En raison du risque d’ADD mais également du simple risque de fatigue, plutôt qu’un unique plongeur garde le scooter toute la session et fasse toutes les plongées profondes, il est préférable de partager un scooter pour 2 plongeurs et faire des rotations après chaque performance. Il faut prévoir dans ce cas 2 harnais pour un scooter afin de n’avoir qu’à déclipser / reclipser le scooter en quelques secondes.

Sauf problème visible, les 2° ou 3° apnéistes de sécurité ne doivent plus intervenir si le premier apnéiste en scooter a déjà pris en charge un athlète en syncope. En effet, à ce moment le plongeur en scooter ne produit plus d’effort particulier et l’intervention d’un autre plongeur a plus de chance d’apporter de la confusion. Il est par contre intéressant d’aider la remontée de la victime en poussant sous la 2° aisselle ou les jambes comme décrit précédemment.

Un 3° apnéiste pour la sécurité des 2 autres, ou pour faire les rotations à 3 peut être un confort important.

Les rôles et positions doivent être clairement définis au préalable pour éviter toute confusion ou télescopage sous l’eau. Par exemple :

  • L’apnéiste de sécurité n°1 avec le scooter rencontre l’athlète à [35] mètres et se positionnera toujours sur sa gauche.
  • L’apnéiste de sécurité n°2 part [20] secondes plus tard et se positionne à sa convenance en face ou décalé sur la droite de l’athlète.
  • Sauf problème, l’apnéiste de sécurité ayant commencé à remonter un athlète en difficulté le fait jusqu’à la surface ; l’autre sécurité aidant à la propulsion si possible.
  • L’apnéiste de sécurité n°3 reste en surface, relaie les signaux des autres apnéistes sous l’eau. Il se tient prêt à pratiquer le protocole de réanimation ou à plonger en cas de difficulté à descendre de l’apnéiste de sécurité n°1 ou 2.
  • Les rôles tournent après chaque athlète.

Avec une telle organisation, et un intervalle entre athlètes généralement autour de 8 minutes, l’intervalle de surface entre 2 sécurités profondes est de 24 minutes. Même s’il n’existe pas de modèle de décompression spécifique à l’apnée faisant consensus à ce jour, ce niveau d’intervalle de surface/profondeur est communément reconnu comme suffisamment conservateur.

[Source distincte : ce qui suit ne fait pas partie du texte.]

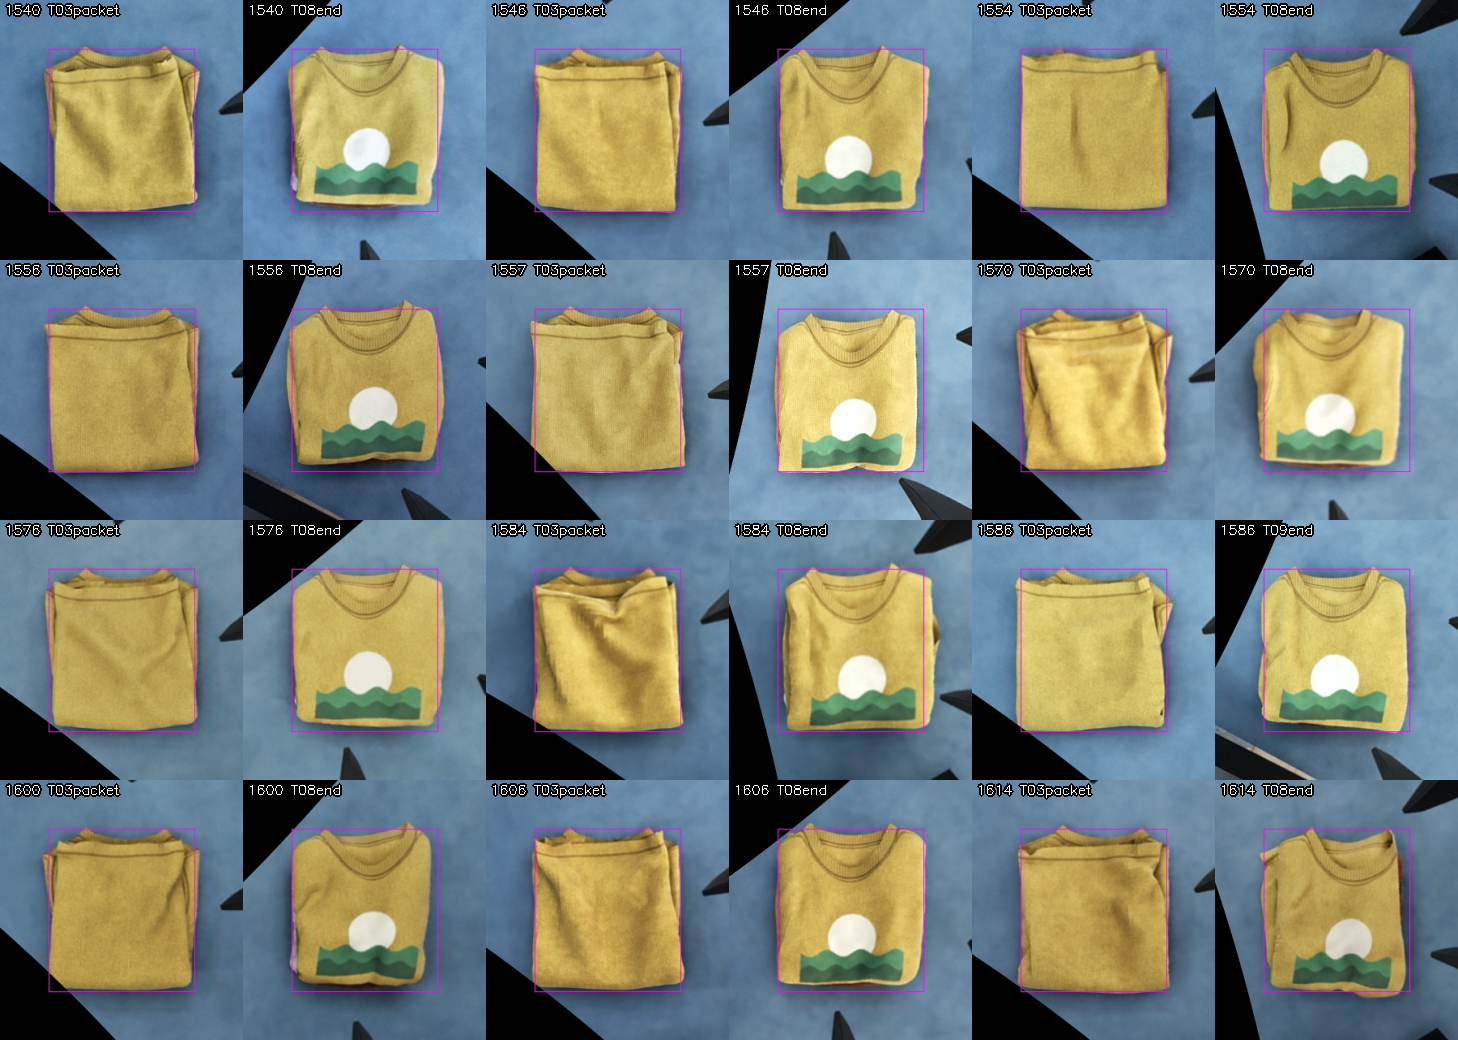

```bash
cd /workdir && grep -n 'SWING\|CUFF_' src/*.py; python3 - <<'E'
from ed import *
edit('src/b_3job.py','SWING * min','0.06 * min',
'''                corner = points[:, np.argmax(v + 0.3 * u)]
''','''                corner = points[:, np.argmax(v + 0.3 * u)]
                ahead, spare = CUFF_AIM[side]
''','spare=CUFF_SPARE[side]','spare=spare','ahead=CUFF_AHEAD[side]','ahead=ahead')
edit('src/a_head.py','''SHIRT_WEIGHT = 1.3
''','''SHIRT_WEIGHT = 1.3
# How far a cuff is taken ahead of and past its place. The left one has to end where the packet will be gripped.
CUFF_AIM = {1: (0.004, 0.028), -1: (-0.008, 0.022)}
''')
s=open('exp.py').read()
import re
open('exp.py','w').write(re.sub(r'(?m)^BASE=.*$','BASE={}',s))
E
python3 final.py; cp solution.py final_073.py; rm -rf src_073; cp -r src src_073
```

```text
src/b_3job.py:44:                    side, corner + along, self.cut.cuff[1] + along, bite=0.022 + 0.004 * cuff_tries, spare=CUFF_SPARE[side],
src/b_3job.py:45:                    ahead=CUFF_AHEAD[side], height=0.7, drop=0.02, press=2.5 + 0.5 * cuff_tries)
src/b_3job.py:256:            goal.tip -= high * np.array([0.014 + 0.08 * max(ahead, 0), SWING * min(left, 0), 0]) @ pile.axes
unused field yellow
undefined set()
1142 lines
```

En complément, un sonar suffisamment précis est un outil indispensable, véritable œil du cyclope permettant d’accompagner l’athlète tout au long de sa plongée. Il devient alors possible d’évaluer instantanément la vitesse de descente et remontée, un éventuel retard ou une avance, et permettre aux apnéistes de sécurité de se synchroniser au mieux. Prévoir un budget de 500 à 1000€.

Conclusion

Un scooter sous-marin peut être un formidable outil pour une équipe de sécurité mais son utilisation assez technique nécessite entrainement et pratique par les apnéistes amenés à l’utiliser mais également en coordination avec le reste de l’équipe afin de réellement gagner en efficacité et sécurité.

Il peut également générer de nouveaux risques qui doivent aussi être pris en compte dans l’organisation de l’équipe de sécurité.

Enfin n’oublions pas, pour faire de l’apnée longtemps et sereinement la plus importante précaution de sécurité est de toujours faire de l’apnée avec un binôme formé pour nous assister en cas de besoin.